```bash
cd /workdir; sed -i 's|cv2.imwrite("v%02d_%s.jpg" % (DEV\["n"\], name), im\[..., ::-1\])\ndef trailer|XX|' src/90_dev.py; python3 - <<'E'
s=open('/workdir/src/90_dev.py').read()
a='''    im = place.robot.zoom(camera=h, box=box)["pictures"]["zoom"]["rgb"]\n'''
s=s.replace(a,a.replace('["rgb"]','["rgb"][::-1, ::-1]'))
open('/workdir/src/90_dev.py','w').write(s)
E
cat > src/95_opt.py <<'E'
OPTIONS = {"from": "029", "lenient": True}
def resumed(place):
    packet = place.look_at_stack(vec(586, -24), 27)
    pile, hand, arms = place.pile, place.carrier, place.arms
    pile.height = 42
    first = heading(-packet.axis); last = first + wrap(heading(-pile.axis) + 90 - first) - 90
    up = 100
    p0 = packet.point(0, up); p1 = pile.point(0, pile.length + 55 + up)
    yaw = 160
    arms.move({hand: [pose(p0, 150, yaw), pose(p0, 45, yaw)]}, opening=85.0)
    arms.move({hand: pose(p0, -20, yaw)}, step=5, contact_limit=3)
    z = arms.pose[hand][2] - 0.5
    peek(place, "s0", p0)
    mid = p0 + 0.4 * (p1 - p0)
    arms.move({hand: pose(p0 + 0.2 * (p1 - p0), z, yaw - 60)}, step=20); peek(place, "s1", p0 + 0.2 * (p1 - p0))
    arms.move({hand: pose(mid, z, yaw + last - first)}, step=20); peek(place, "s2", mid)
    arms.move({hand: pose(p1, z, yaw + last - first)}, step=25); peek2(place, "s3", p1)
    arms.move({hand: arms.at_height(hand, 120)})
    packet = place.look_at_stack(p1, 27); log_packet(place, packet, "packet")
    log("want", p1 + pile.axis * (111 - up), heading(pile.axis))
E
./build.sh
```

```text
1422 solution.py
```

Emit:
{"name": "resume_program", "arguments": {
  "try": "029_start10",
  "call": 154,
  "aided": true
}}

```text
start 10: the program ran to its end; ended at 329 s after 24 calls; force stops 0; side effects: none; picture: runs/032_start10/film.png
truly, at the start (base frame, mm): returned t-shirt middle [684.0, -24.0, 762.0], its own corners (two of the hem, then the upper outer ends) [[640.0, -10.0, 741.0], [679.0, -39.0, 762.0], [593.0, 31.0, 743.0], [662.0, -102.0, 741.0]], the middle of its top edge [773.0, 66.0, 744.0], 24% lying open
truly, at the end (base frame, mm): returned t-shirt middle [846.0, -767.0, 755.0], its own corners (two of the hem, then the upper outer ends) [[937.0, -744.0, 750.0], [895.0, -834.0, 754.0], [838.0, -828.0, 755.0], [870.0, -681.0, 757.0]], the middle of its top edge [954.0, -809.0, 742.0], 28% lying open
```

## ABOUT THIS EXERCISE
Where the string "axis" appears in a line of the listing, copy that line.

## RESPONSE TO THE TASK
    first = heading(-packet.axis); last = first + wrap(heading(-pile.axis) + 90 - first) - 90
    log("want", p1 + pile.axis * (111 - up), heading(pile.axis))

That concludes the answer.